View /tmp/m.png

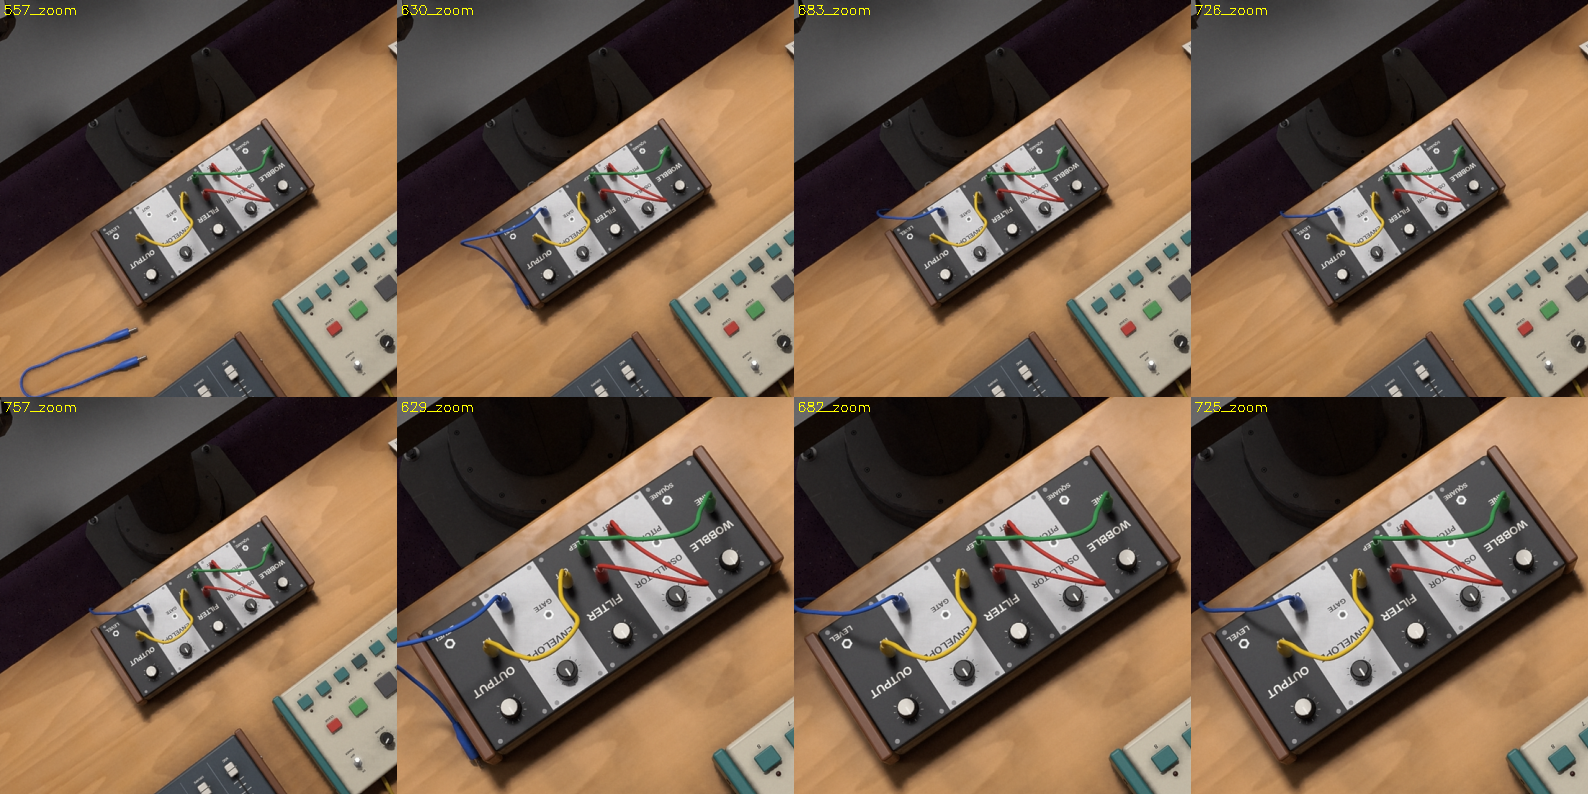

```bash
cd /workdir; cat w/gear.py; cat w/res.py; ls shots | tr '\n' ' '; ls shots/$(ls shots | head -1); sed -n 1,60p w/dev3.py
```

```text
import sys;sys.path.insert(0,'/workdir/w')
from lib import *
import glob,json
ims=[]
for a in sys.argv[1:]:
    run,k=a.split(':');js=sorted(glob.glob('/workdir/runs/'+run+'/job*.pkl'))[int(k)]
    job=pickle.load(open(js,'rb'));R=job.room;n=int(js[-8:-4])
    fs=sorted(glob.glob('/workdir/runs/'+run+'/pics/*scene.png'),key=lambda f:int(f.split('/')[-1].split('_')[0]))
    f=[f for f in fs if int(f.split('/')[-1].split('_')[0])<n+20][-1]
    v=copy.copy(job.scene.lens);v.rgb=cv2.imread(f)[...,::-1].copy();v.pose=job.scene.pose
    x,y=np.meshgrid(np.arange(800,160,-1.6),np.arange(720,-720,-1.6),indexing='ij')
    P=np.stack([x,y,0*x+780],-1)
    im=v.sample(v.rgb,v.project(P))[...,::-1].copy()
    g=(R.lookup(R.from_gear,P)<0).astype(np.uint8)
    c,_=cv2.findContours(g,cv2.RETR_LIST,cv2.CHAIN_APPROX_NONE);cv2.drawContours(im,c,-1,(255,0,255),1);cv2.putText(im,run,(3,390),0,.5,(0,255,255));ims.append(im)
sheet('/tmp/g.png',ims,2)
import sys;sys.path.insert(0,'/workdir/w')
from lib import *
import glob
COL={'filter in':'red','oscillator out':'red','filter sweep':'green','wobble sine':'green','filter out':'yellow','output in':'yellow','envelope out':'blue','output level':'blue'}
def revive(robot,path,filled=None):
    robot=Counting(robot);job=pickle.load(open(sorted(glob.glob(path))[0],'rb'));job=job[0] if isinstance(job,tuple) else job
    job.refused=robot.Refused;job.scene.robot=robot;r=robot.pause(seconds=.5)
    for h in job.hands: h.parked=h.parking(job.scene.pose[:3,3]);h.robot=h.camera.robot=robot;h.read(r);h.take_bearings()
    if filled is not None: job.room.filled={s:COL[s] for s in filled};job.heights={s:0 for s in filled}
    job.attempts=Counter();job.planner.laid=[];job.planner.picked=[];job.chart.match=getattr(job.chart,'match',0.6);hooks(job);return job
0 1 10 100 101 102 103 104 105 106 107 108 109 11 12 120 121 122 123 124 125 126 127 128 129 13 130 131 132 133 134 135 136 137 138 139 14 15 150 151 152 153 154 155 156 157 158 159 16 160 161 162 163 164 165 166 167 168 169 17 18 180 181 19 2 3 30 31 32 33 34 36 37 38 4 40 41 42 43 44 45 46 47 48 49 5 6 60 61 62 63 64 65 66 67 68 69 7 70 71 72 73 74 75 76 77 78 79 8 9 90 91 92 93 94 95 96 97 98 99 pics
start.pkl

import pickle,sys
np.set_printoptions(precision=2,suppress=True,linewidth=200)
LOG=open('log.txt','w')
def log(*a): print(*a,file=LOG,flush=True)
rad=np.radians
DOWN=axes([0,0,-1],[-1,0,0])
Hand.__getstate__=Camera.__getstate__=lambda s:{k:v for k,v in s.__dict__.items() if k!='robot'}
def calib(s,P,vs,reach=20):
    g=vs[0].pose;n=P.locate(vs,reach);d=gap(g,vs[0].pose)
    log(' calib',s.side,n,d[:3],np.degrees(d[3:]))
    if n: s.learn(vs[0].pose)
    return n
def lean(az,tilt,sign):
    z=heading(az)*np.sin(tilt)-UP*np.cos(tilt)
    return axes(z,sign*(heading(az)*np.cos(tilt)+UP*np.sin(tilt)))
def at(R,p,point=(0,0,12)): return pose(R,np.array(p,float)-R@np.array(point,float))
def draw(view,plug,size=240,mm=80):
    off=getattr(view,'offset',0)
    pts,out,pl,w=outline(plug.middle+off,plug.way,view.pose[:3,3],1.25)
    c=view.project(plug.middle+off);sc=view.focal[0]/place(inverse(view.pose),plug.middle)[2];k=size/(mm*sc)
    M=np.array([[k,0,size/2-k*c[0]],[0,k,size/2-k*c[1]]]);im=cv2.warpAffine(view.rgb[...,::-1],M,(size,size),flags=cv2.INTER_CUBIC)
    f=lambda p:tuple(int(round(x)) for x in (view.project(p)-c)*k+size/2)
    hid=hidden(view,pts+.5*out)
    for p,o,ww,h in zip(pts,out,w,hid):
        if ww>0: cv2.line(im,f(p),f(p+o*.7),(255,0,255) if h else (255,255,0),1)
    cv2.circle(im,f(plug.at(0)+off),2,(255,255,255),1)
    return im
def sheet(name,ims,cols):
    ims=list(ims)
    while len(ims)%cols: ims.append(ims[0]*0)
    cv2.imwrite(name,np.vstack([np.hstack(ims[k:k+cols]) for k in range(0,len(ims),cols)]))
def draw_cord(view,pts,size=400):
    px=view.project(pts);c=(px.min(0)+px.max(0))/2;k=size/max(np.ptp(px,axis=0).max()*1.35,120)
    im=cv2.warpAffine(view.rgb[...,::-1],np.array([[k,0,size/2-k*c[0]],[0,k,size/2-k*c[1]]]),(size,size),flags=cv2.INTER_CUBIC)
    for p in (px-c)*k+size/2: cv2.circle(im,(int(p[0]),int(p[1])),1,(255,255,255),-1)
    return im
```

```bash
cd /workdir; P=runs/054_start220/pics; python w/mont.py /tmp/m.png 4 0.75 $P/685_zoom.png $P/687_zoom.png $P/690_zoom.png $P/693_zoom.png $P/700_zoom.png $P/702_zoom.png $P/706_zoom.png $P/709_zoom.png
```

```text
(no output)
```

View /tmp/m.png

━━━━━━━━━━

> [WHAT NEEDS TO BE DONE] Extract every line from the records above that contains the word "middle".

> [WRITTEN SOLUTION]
    pts,out,pl,w=outline(plug.middle+off,plug.way,view.pose[:3,3],1.25)
    c=view.project(plug.middle+off);sc=view.focal[0]/place(inverse(view.pose),plug.middle)[2];k=size/(mm*sc)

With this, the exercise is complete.